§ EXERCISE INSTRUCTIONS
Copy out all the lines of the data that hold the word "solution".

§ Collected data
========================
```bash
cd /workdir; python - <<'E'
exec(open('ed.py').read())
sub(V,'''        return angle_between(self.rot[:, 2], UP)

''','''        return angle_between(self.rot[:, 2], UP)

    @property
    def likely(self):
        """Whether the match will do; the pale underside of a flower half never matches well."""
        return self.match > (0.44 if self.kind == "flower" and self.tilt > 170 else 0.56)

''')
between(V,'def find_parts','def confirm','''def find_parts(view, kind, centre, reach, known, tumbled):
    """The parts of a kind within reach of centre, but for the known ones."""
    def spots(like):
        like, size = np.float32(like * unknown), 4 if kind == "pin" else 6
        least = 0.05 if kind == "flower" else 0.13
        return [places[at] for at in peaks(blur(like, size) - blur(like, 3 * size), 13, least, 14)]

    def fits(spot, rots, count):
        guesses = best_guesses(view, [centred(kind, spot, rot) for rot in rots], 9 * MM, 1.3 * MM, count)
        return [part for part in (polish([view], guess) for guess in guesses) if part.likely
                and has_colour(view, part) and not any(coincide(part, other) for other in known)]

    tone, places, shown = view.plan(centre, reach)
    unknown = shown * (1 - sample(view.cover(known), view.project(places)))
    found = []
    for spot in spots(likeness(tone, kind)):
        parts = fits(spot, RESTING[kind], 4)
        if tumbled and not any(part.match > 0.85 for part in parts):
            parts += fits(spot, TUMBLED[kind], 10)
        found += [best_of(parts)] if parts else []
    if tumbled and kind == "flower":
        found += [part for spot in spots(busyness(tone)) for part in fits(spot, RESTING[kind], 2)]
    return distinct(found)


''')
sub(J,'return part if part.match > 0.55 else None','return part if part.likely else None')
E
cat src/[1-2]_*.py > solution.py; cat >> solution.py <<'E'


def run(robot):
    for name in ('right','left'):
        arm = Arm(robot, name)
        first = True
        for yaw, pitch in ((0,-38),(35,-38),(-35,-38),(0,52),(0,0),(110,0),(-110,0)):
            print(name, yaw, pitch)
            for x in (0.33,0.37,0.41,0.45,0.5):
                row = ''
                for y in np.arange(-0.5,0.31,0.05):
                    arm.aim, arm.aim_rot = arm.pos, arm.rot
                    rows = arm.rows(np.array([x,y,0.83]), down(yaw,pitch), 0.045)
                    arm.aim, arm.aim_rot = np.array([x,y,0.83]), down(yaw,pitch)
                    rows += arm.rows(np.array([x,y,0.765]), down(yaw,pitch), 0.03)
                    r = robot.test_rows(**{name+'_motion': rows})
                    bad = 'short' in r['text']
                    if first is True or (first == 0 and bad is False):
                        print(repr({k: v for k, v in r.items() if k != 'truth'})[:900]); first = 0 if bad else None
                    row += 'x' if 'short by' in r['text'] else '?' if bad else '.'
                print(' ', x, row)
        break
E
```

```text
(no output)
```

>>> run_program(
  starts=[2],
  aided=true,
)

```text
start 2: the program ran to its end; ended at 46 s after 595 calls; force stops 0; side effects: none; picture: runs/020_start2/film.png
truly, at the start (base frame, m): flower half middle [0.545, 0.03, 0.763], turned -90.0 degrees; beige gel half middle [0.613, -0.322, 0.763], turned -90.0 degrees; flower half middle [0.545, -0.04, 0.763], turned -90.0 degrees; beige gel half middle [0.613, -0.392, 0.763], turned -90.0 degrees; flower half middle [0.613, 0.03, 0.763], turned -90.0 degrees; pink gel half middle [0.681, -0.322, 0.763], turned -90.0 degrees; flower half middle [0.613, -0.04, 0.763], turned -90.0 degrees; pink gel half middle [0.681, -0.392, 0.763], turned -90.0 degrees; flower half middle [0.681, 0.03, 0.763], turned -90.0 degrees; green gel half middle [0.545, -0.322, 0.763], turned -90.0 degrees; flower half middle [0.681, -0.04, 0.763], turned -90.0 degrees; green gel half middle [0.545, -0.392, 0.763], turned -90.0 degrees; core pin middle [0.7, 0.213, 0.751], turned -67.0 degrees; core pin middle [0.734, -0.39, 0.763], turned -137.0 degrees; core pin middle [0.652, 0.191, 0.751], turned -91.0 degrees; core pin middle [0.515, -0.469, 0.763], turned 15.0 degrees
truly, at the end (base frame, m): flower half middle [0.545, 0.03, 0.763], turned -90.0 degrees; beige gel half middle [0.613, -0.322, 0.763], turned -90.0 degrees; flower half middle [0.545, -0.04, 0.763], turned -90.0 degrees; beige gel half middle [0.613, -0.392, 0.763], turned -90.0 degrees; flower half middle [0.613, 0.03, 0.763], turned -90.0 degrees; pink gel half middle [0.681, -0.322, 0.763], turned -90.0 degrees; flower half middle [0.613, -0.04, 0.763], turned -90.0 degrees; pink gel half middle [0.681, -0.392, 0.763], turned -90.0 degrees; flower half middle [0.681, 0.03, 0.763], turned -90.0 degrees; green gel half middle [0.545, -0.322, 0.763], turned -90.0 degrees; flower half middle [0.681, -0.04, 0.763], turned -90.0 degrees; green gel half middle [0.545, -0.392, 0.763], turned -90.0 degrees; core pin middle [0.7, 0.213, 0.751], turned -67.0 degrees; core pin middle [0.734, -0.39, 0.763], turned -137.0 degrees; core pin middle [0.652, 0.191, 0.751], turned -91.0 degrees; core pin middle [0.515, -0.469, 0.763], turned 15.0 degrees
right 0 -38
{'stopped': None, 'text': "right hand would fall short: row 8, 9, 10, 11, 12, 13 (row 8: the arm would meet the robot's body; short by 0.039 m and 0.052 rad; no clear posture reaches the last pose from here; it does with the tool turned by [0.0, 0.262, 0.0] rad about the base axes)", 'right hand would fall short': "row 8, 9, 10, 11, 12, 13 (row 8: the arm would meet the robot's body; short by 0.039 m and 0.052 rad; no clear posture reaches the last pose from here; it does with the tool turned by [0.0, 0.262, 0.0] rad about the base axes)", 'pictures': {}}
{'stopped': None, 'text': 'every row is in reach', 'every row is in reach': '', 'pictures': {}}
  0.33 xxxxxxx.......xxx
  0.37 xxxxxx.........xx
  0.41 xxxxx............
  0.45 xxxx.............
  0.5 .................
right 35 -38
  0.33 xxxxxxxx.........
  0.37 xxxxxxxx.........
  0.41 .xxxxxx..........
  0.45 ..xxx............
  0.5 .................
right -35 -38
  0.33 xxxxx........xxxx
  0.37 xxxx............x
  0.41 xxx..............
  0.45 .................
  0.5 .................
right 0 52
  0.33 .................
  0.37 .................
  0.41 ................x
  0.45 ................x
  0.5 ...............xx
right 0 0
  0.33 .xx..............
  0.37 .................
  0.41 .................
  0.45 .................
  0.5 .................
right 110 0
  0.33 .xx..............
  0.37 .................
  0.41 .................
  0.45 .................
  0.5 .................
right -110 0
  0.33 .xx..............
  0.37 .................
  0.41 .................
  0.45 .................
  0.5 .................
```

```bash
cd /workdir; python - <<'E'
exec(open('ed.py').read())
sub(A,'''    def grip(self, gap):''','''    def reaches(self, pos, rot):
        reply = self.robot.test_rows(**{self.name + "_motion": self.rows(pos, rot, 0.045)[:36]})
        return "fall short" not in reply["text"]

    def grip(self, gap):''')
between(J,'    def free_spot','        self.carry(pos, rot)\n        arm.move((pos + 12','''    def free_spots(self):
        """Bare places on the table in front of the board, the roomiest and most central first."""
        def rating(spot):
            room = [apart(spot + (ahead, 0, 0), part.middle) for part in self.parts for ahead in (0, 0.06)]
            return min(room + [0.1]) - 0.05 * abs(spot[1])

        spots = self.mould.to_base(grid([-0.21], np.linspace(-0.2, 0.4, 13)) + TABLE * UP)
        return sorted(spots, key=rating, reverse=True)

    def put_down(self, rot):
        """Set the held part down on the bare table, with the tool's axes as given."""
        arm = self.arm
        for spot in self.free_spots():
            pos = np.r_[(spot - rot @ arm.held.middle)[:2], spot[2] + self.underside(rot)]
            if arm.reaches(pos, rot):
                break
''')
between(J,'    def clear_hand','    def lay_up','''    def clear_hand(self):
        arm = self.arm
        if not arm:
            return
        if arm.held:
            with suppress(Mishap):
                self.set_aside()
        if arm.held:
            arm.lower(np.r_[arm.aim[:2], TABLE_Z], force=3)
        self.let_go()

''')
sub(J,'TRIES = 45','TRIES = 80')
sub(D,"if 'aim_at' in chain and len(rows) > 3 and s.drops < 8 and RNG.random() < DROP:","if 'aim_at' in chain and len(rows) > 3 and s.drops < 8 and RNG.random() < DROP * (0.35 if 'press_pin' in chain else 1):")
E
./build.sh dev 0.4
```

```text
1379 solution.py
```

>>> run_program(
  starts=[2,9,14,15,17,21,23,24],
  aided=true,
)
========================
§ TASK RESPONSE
cat src/[1-2]_*.py > solution.py; cat >> solution.py <<'E'
1379 solution.py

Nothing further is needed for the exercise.